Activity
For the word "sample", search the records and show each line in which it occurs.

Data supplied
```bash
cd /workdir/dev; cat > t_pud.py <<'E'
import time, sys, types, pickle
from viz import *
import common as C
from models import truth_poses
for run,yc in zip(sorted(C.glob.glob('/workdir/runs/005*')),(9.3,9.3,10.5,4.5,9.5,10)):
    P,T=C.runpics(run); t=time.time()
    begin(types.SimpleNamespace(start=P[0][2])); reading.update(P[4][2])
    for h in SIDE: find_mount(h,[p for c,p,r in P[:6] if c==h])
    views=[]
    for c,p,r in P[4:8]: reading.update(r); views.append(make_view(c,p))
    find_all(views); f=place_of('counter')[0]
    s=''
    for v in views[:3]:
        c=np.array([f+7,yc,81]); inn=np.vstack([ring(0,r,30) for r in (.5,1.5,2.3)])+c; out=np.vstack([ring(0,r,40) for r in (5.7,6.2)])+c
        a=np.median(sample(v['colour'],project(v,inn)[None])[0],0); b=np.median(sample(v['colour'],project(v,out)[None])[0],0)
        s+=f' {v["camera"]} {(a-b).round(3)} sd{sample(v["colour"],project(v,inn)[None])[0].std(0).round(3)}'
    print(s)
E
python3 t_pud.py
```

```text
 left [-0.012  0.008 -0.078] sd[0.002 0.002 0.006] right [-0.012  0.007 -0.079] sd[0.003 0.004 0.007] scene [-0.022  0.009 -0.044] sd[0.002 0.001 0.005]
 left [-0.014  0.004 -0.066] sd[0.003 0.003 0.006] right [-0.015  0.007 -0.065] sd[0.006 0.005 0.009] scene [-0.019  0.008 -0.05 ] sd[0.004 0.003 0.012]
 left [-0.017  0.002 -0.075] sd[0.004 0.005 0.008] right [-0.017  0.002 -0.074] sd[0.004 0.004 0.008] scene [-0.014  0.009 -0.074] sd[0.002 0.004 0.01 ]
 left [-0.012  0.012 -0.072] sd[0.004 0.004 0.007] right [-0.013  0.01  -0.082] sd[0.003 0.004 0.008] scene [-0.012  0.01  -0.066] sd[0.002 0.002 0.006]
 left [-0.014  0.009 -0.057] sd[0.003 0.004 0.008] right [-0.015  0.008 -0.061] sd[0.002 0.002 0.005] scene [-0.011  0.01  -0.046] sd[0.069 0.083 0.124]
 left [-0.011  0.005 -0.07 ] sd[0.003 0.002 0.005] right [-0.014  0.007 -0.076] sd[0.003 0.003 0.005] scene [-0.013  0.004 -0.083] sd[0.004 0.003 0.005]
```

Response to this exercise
        a=np.median(sample(v['colour'],project(v,inn)[None])[0],0); b=np.median(sample(v['colour'],project(v,out)[None])[0],0)
        s+=f' {v["camera"]} {(a-b).round(3)} sd{sample(v["colour"],project(v,inn)[None])[0].std(0).round(3)}'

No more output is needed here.